Michael’s
job with Pepsi-Lipton required a lot of overnight travel. Consequently,
the fatigue he was feeling toward the end of 2006 did not surprise
him. But an increasingly frequent experience of being unable to
swallow food did get Michael’s attention. The week of March
12, 2007 Michael saw his physician and a gastroenterologist. Within
days he received the results of a barium swallow test, a CT scan
and an endoscopy from which his esophagus had been biopsied. On
March 16, 2007, Michael was diagnosed with esophageal cancer,
Stage IV, with metastasis to the liver and lymph nodes. Michael
and Tina met with an oncologist and a thoracic surgeon to review
their treatment options.
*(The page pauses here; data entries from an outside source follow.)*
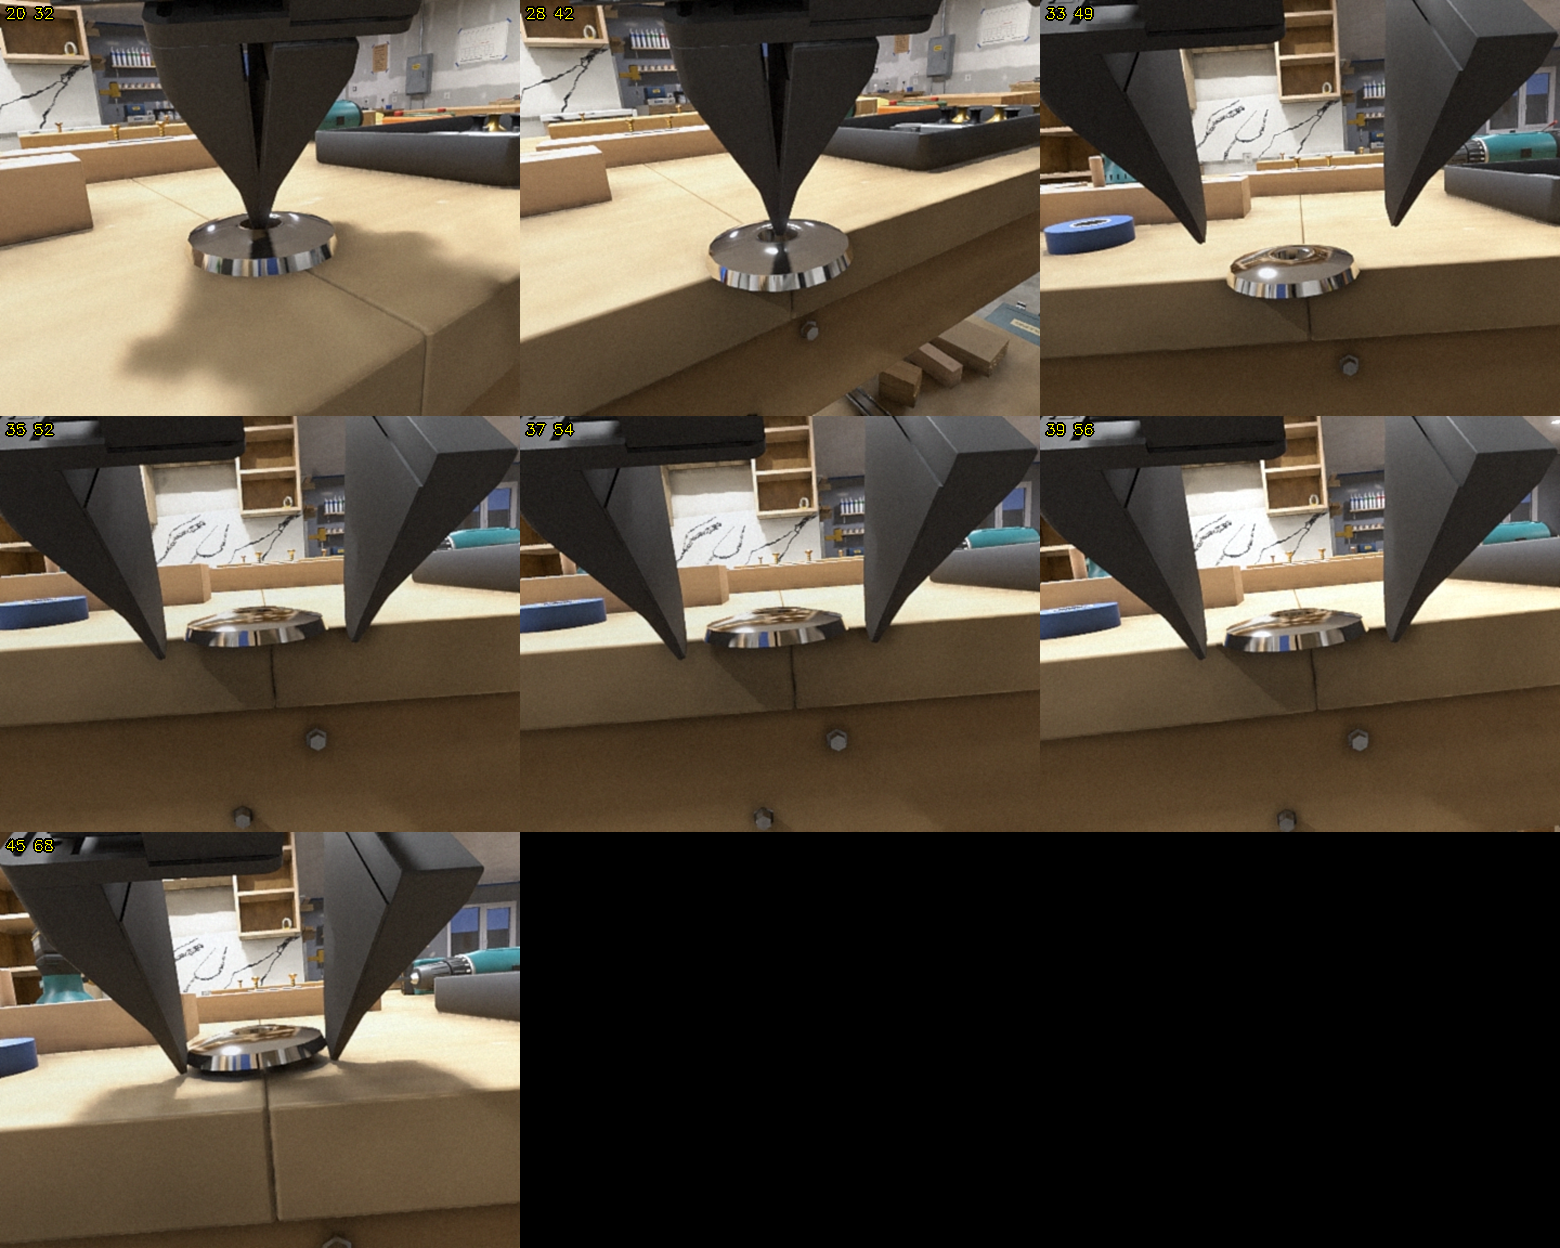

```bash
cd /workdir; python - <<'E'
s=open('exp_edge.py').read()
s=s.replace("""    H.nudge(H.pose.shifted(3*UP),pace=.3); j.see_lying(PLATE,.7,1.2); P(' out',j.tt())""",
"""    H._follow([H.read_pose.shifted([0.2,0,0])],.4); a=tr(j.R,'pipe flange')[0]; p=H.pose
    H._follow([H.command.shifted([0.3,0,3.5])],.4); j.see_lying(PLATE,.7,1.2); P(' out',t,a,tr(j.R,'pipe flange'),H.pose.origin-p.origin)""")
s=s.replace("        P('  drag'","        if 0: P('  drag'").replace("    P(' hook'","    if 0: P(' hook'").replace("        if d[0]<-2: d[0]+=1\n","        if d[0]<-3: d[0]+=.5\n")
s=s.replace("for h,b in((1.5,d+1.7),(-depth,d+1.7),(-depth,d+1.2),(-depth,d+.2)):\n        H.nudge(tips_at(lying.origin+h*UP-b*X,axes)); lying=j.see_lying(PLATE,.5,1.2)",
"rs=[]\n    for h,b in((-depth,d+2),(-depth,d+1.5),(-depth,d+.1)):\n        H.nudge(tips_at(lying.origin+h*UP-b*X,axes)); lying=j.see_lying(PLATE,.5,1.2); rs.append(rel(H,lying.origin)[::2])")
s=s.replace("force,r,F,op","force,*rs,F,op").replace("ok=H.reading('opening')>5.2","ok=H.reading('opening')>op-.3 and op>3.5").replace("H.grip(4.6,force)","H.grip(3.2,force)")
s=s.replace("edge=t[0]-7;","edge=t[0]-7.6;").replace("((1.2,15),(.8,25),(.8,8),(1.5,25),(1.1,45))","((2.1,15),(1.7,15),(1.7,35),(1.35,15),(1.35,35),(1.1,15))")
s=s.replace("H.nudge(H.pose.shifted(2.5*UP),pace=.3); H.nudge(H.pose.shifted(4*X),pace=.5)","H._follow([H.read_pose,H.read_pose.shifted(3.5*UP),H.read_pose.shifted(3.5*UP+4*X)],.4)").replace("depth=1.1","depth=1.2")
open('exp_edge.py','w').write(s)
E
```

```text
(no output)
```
Within a week, Michael began chemotherapy.
By Easter Sunday, three weeks later, Michael’s tumor was
obstructing the esophagus to such an extent, that he agreed to
have surgery the following week for insertion of a feeding tube
into his stomach. The expectation was that proper nutrition, made
easier with the feeding tube, would help to keep his red and white
blood cell count up and his immunities strong, enabling him to
continue chemotherapy and begin radiation therapy.
Unfortunately,
those expectations were never realized. The esophageal tumor grew,
the spots on the liver multiplied, and enormous amounts of his
medical care centered not only on the cancer, but on keeping the
feeding tube from compounding the complexities of the metastasized
cancer. Michael spent most of the month of May in the hospital
too sick to receive more than a couple chemotherapy treatments.
He was brought home on May 31 and died the following day surrounded
by his loved ones.
All
who knew Michael have wondered how a person with such a healthy
lifestyle could be stricken with such a deadly cancer with so
little warning. In putting together the pieces, it has become
clear that Michael had been living with gastroesophageal reflux
disorder (GERD) for some time, possibly a few years, before Michael
was diagnosed and treated. Prior to obtaining a prescription for
GERD in the fall of 2006, Michael had been treating his symptoms
with TUMS, not realizing that his problem went beyond the discomfort
of “acid indigestion”. The diagnosis of GERD was made
by his physician based upon his symptoms. An endoscopy, which
revealed the extent of damage to the esophagus, was not performed
until he complained of difficulty swallowing in March 2007.
Michael’s
story represents the stories of thousands of others who die each
year following a diagnosis of esophageal cancer. The symptoms
of this disease are so subtle and often go unnoticed until the
cancer is in an advanced stage.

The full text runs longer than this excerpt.